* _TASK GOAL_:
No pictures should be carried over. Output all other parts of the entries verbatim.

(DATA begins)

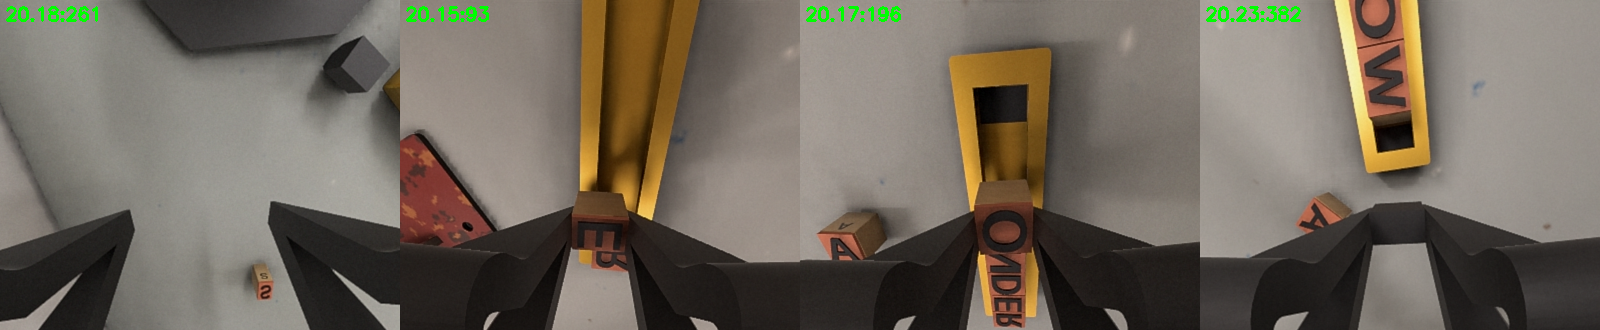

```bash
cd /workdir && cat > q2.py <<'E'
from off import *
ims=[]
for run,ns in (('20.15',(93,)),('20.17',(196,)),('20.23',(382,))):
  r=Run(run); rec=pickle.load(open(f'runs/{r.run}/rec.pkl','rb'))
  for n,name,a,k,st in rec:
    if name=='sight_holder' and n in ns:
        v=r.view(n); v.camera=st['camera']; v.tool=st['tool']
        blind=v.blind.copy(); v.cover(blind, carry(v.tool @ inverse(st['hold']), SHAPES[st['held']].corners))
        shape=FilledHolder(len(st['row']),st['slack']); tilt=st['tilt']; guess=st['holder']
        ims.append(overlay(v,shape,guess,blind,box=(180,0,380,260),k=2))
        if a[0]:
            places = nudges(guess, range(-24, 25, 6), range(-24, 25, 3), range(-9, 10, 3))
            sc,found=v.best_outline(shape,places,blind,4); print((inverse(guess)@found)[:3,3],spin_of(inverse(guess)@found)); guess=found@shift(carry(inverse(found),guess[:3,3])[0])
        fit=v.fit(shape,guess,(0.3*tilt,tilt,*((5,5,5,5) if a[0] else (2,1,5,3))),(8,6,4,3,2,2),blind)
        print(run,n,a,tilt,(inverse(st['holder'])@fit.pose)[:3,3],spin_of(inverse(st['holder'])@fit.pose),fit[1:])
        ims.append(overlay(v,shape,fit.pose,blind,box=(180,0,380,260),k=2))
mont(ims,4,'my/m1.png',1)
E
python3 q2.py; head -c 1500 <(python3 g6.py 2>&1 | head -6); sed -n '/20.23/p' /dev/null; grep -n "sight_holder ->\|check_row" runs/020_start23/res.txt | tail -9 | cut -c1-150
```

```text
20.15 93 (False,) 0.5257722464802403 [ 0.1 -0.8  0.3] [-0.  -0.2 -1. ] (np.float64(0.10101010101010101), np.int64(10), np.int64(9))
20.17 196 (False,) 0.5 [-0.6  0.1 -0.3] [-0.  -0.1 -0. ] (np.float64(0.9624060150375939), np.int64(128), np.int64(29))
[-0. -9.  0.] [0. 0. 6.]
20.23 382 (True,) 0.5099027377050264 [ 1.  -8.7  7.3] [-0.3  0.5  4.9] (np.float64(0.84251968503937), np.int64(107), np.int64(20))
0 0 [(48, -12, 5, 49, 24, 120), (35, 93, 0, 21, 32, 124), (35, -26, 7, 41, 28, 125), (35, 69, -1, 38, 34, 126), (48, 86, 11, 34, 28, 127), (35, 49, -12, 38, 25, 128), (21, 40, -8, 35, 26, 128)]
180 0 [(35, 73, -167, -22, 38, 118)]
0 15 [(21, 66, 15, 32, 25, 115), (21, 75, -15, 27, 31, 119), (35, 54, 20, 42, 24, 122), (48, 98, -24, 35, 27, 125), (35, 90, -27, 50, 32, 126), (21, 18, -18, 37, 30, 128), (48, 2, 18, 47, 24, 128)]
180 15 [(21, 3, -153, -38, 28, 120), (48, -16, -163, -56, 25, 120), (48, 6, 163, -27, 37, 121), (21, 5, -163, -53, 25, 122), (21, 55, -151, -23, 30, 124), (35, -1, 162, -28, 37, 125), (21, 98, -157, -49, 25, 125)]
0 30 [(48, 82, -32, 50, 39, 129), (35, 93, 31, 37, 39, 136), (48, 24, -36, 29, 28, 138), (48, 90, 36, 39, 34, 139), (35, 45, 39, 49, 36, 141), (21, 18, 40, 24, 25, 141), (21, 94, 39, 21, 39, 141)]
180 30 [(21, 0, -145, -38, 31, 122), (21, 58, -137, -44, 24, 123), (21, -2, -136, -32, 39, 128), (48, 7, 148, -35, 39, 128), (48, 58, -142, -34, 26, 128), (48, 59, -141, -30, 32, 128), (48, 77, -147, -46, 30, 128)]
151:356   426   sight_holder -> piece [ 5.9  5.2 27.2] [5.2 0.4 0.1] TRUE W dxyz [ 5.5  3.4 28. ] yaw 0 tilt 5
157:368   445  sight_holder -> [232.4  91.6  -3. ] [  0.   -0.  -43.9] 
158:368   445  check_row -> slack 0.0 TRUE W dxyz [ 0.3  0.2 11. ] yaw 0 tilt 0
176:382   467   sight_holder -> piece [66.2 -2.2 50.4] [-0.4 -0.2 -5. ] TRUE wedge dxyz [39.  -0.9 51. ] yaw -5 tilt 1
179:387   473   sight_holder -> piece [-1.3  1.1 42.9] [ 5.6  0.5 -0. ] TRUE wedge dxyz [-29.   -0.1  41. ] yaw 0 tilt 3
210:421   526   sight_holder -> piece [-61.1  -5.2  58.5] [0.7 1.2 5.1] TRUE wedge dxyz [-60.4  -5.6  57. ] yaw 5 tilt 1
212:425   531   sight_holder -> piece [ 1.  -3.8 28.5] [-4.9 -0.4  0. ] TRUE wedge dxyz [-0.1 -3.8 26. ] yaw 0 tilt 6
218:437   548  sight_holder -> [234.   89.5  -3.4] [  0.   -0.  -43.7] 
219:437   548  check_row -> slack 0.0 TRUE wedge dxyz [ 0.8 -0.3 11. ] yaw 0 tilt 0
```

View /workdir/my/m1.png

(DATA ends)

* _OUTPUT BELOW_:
```bash
cd /workdir && cat > q2.py <<'E'
from off import *
ims=[]
for run,ns in (('20.15',(93,)),('20.17',(196,)),('20.23',(382,))):
  r=Run(run); rec=pickle.load(open(f'runs/{r.run}/rec.pkl','rb'))
  for n,name,a,k,st in rec:
    if name=='sight_holder' and n in ns:
        v=r.view(n); v.camera=st['camera']; v.tool=st['tool']
        blind=v.blind.copy(); v.cover(blind, carry(v.tool @ inverse(st['hold']), SHAPES[st['held']].corners))
        shape=FilledHolder(len(st['row']),st['slack']); tilt=st['tilt']; guess=st['holder']
        ims.append(overlay(v,shape,guess,blind,box=(180,0,380,260),k=2))
        if a[0]:
            places = nudges(guess, range(-24, 25, 6), range(-24, 25, 3), range(-9, 10, 3))
            sc,found=v.best_outline(shape,places,blind,4); print((inverse(guess)@found)[:3,3],spin_of(inverse(guess)@found)); guess=found@shift(carry(inverse(found),guess[:3,3])[0])
        fit=v.fit(shape,guess,(0.3*tilt,tilt,*((5,5,5,5) if a[0] else (2,1,5,3))),(8,6,4,3,2,2),blind)
        print(run,n,a,tilt,(inverse(st['holder'])@fit.pose)[:3,3],spin_of(inverse(st['holder'])@fit.pose),fit[1:])
        ims.append(overlay(v,shape,fit.pose,blind,box=(180,0,380,260),k=2))
mont(ims,4,'my/m1.png',1)
E
python3 q2.py; head -c 1500 <(python3 g6.py 2>&1 | head -6); sed -n '/20.23/p' /dev/null; grep -n "sight_holder ->\|check_row" runs/020_start23/res.txt | tail -9 | cut -c1-150
```

```text
20.15 93 (False,) 0.5257722464802403 [ 0.1 -0.8  0.3] [-0.  -0.2 -1. ] (np.float64(0.10101010101010101), np.int64(10), np.int64(9))
20.17 196 (False,) 0.5 [-0.6  0.1 -0.3] [-0.  -0.1 -0. ] (np.float64(0.9624060150375939), np.int64(128), np.int64(29))
[-0. -9.  0.] [0. 0. 6.]
20.23 382 (True,) 0.5099027377050264 [ 1.  -8.7  7.3] [-0.3  0.5  4.9] (np.float64(0.84251968503937), np.int64(107), np.int64(20))
0 0 [(48, -12, 5, 49, 24, 120), (35, 93, 0, 21, 32, 124), (35, -26, 7, 41, 28, 125), (35, 69, -1, 38, 34, 126), (48, 86, 11, 34, 28, 127), (35, 49, -12, 38, 25, 128), (21, 40, -8, 35, 26, 128)]
180 0 [(35, 73, -167, -22, 38, 118)]
0 15 [(21, 66, 15, 32, 25, 115), (21, 75, -15, 27, 31, 119), (35, 54, 20, 42, 24, 122), (48, 98, -24, 35, 27, 125), (35, 90, -27, 50, 32, 126), (21, 18, -18, 37, 30, 128), (48, 2, 18, 47, 24, 128)]
180 15 [(21, 3, -153, -38, 28, 120), (48, -16, -163, -56, 25, 120), (48, 6, 163, -27, 37, 121), (21, 5, -163, -53, 25, 122), (21, 55, -151, -23, 30, 124), (35, -1, 162, -28, 37, 125), (21, 98, -157, -49, 25, 125)]
0 30 [(48, 82, -32, 50, 39, 129), (35, 93, 31, 37, 39, 136), (48, 24, -36, 29, 28, 138), (48, 90, 36, 39, 34, 139), (35, 45, 39, 49, 36, 141), (21, 18, 40, 24, 25, 141), (21, 94, 39, 21, 39, 141)]
180 30 [(21, 0, -145, -38, 31, 122), (21, 58, -137, -44, 24, 123), (21, -2, -136, -32, 39, 128), (48, 7, 148, -35, 39, 128), (48, 58, -142, -34, 26, 128), (48, 59, -141, -30, 32, 128), (48, 77, -147, -46, 30, 128)]
151:356   426   sight_holder -> piece [ 5.9  5.2 27.2] [5.2 0.4 0.1] TRUE W dxyz [ 5.5  3.4 28. ] yaw 0 tilt 5
157:368   445  sight_holder -> [232.4  91.6  -3. ] [  0.   -0.  -43.9] 
158:368   445  check_row -> slack 0.0 TRUE W dxyz [ 0.3  0.2 11. ] yaw 0 tilt 0
176:382   467   sight_holder -> piece [66.2 -2.2 50.4] [-0.4 -0.2 -5. ] TRUE wedge dxyz [39.  -0.9 51. ] yaw -5 tilt 1
179:387   473   sight_holder -> piece [-1.3  1.1 42.9] [ 5.6  0.5 -0. ] TRUE wedge dxyz [-29.   -0.1  41. ] yaw 0 tilt 3
210:421   526   sight_holder -> piece [-61.1  -5.2  58.5] [0.7 1.2 5.1] TRUE wedge dxyz [-60.4  -5.6  57. ] yaw 5 tilt 1
212:425   531   sight_holder -> piece [ 1.  -3.8 28.5] [-4.9 -0.4  0. ] TRUE wedge dxyz [-0.1 -3.8 26. ] yaw 0 tilt 6
218:437   548  sight_holder -> [234.   89.5  -3.4] [  0.   -0.  -43.7] 
219:437   548  check_row -> slack 0.0 TRUE wedge dxyz [ 0.8 -0.3 11. ] yaw 0 tilt 0
```

View /workdir/my/m1.png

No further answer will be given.